According to a March 10 Business Week article, “Apotheker was a member of an ad hoc committee, appointed by Lane, that recommended candidates who were later considered by the full board,” Lane said. The new board members ‘aren’t buddies of Apotheker,’ … ‘I knew these people better than Leo.’” http://www.businessweek.com/news/2011-03-10/hp-ceo-apotheker-board-faulted-over-director-appointments.html
Summary: Chair appointed the ad hoc committee on which the CEO sat which identified and evaluated candidates to the board. Chair knew the candidates better than the CEO did.
 

Issues: New board member, the Chair, set up a committee to conduct some of the nominations decisions – including idenfication and evaluation of candidates – and put the CEO on that committee. Chair recommended people he personally knew (as opposed to other candidates who would not have ties to CEO and board — and potentially other candidates who might have served the board as well if not better but were not identified because they were not known to them). 

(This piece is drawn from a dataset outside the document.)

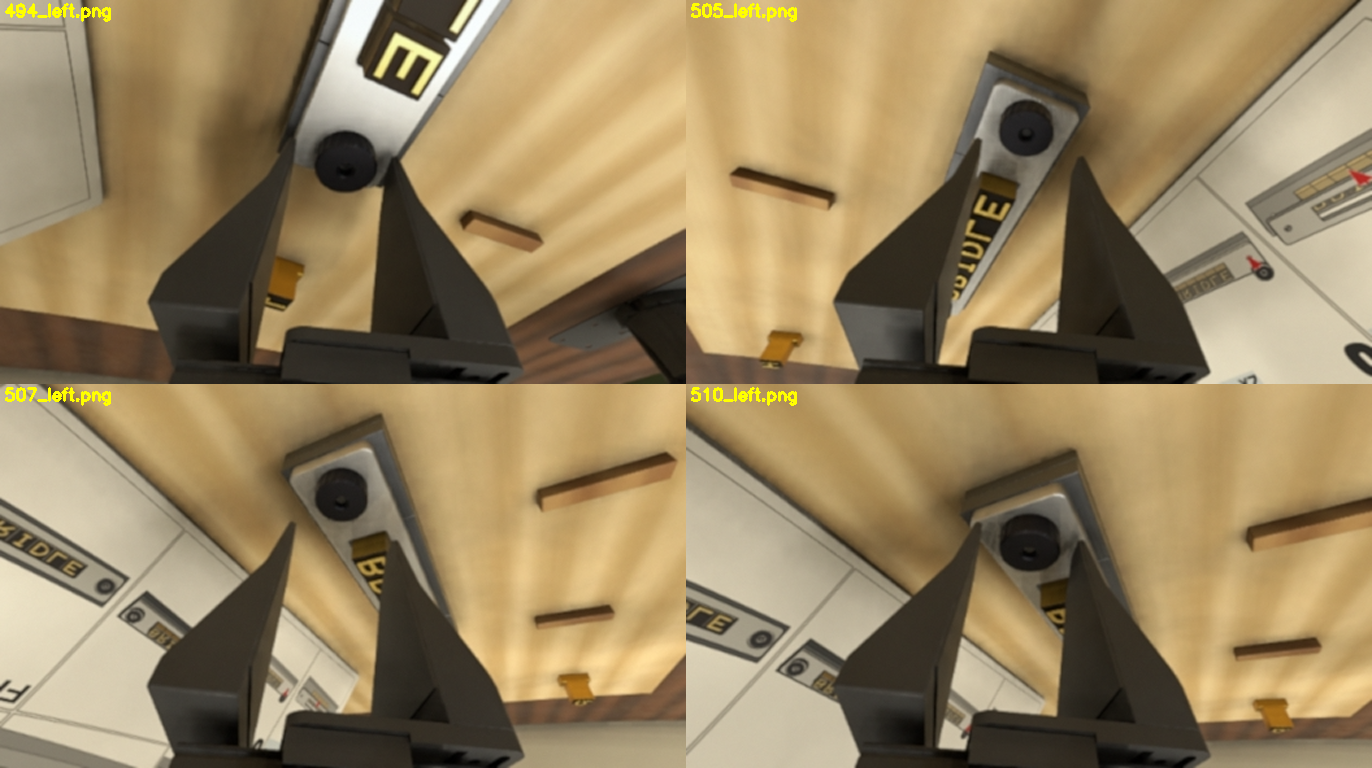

A report by the San Jose Mercury News on March 10 said that ISS had identified the members of the ad hoc committee and that ISS said the nominating committee had been involved: “According to an ISS report last week, HP told the advisory firm that the prospective new directors were identified by an ‘ad hoc’ committee consisting of Lane, Apotheker and longtime directors Larry Babbio and John Hammergren. HP said the candidates were then vetted by the formal nominating committee and approved by the full board.”  “Charging that the nominating committee failed to carry out its proper role, ISS advised HP shareholders to vote against three committee members [of the nominating and governance committee] who are seeking re-election to the board: Sari Baldauf, G. Kennedy Thompson and Babbio.” “In response, HP defended its governance practices and says the firm known as ISS, or Institutional Shareholder Services, misinterpreted the process that led to the selection of five new directors in January.” http://www.mercurynews.com/breaking-news/ci_17584666?nclick_check=1
Summary: The ad hoc committee was made up of the Chair, CEO and two long standing members. ISS did not recommend against the adhoc committee members. Instead ISS recommended against the members of the nominating and governance committee. 

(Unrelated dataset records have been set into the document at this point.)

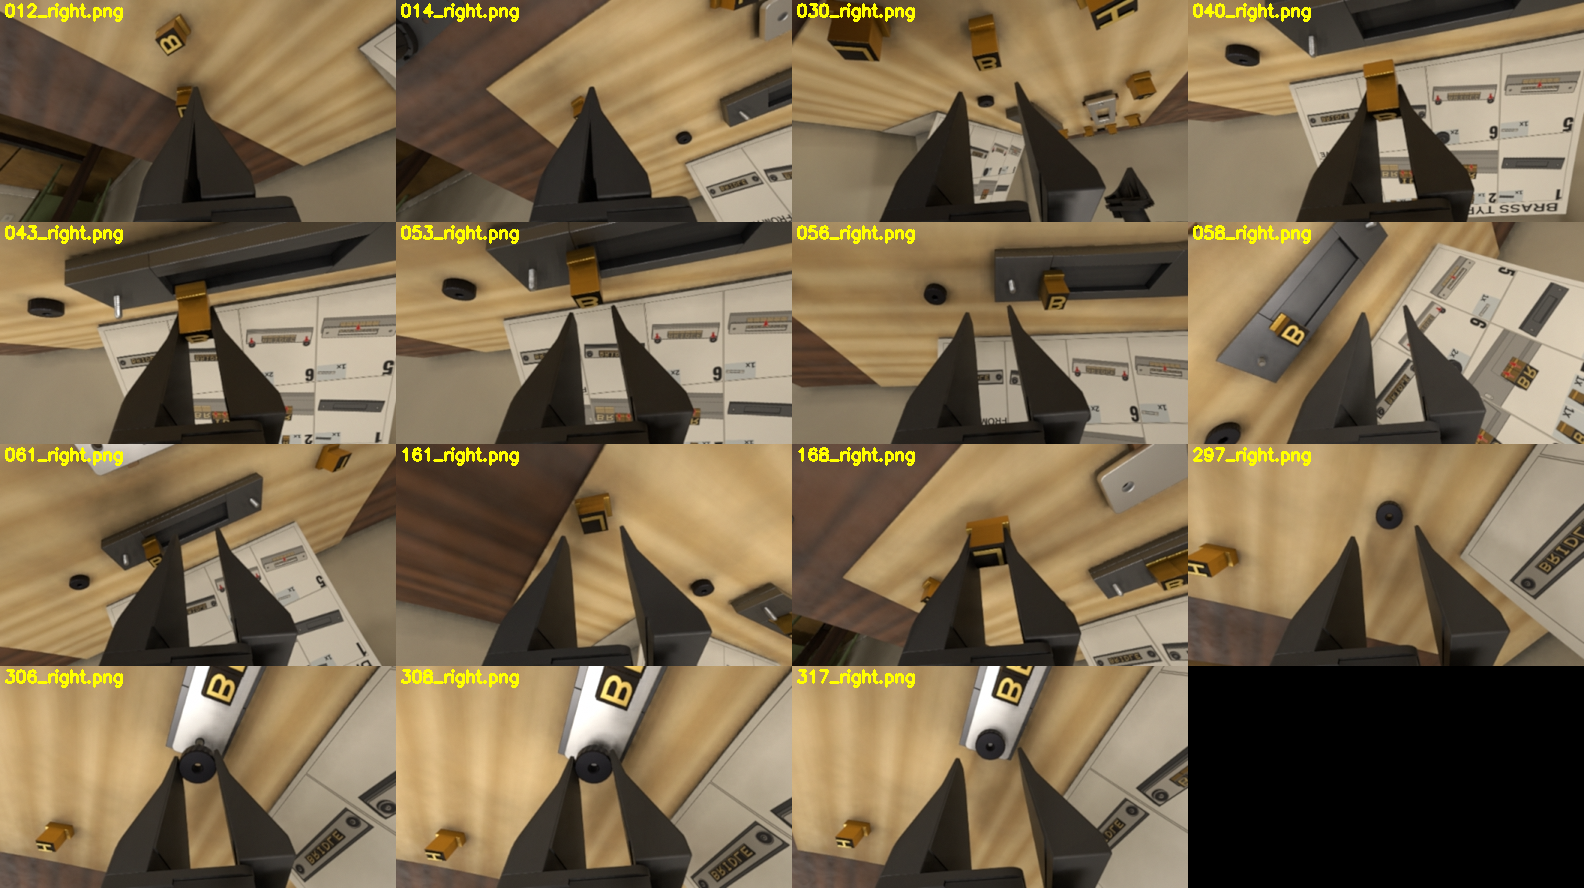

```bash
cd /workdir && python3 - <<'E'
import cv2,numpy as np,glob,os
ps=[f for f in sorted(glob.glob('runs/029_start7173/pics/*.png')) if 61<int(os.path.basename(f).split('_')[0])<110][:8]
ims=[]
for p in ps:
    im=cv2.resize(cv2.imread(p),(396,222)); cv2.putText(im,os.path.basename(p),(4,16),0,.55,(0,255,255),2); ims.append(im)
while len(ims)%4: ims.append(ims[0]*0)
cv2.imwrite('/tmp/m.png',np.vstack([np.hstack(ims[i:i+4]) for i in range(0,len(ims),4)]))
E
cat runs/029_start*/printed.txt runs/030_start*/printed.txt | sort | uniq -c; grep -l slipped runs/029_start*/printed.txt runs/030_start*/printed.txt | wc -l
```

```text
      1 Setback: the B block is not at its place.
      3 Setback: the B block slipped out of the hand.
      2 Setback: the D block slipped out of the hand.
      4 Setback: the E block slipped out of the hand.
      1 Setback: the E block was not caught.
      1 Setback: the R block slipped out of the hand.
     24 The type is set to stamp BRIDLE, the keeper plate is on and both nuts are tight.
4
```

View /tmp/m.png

The ISS advice did seem counterintuitive.

Issues: If the long standing members of the nominating committee, Baldauf, Thompson and Babbio were removed from the board as ISS recommended, wouldn’t that likely give CEO Apotheker and Chair Lane even more input into who sat on the board going forward? How would that correct the issues with the nominations process at HP? Instead, it would likely compound the issues in terms of a board with an even larger majority well known to the Chair and CEO.
 

On March 20, Lane told the Financial Times “that he alone had interviewed his fellow directors and decided who should be asked to leave.” “I was the only one that knew whether this particular board member could work together with the rest or dwell on the past.” “The board unanimously gave me the authority to do what I needed to do.” Regarding the new nominees, he said, “We got some usable names from [Leo], but we only ended up taking one to the committee.” http://www.ft.com/cms/s/2/8a70e850-5328-11e0-86e6-00144feab49a.html#ixzz1HFQ6Ip9m

Summary: Those who left were not volunteers – the Chair picked them out. The CEO only ended up with one of his new picks for the board.

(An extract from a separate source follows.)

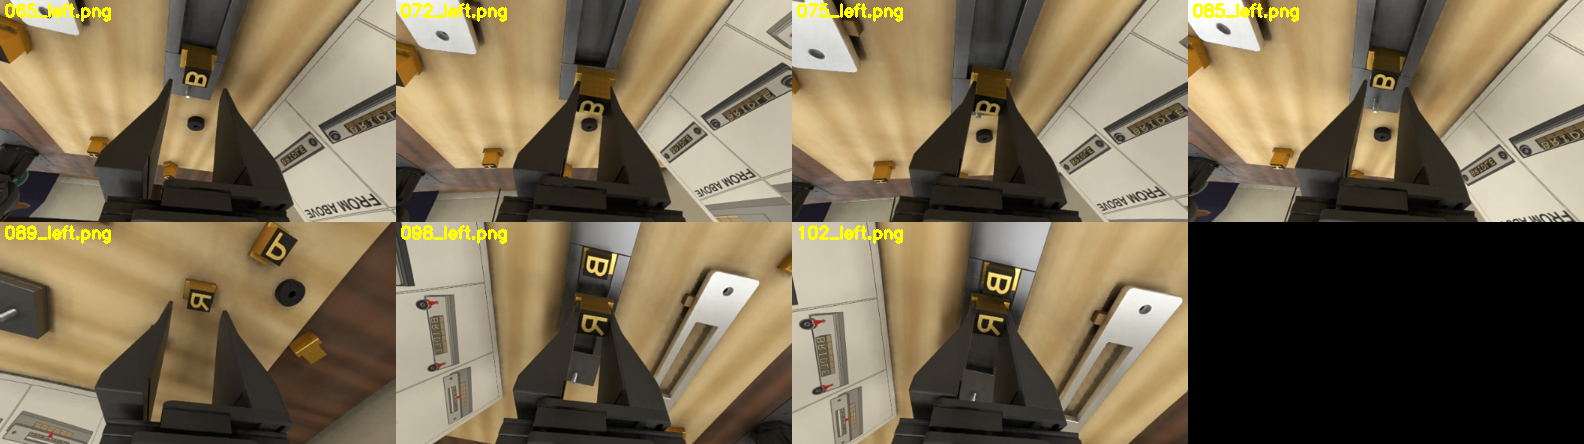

Issues: How did the nominations process work in terms of who exited? Were those who left volunteers or did the Chair pick? 

HP’s Corporate Governance Guidelines effective March 2011, in the “role of the board” section do not mention supporting the CEO as part of the role of the board or supporting the CEO on strategy.  The guidelines do mention oversight and policy guidance. “The Board”…“oversees management”. “The Board also oversees HP’s strategic and business planning process,” the guidelines state. http://h30261.www3.hp.com/phoenix.zhtml?c=71087&p=irol-govguidelines
http://phx.corporate-ir.net/External.File?item=UGFyZW50SUQ9ODczNDd8Q2hpbGRJRD0tMXxUeXBlPTM=&t=1
Issue: What is the role of the board at HP primarily? To support – or to oversee? 

                                                                                                                                                                                                                  What did shareholders do with this hodge-podge of information? They voted in all members. According to the SEC filing Baldauf, Babbio and Thompson suffered the greatest no votes while Lane’s no votes were the second to the lowest. (Shareholders also voted No on say on pay.) http://www.sec.gov/Archives/edgar/data/47217/000004721711000007/form8-k_032811.htm      

Less than a week after the annual meeting, it was announced that one of the newly nominated directors, Meg Whitman, would be joining Ray Lane’s firm, Kleiner Perkins. http://postcards.blogs.fortune.cnn.com/2011/03/29/meg-whitman-to-join-kleiner-perkins/    

                                                                                                                     
Issue: Why was the announcement made after the meeting? This even stronger relationship between a new nominee and the Chair would have been of interest to investors voting on board members.

It is now April and HP’s governance remains in the headlines with new issues being discussed. See  http://online.barrons.com/article/SB50001424052970203560404576228773519433708.html and HP’s response here. http://online.barrons.com/article/SB50001424052970204261904576242891337382926.html?mod=googlenews_barrons Who on the board voted on a recent acquisition seems to be an open issue.                                                       
 

Lessons for other firms?  Maybe shareholders won’t read the press or the proxy carefully. Even so, why not go above and beyond?    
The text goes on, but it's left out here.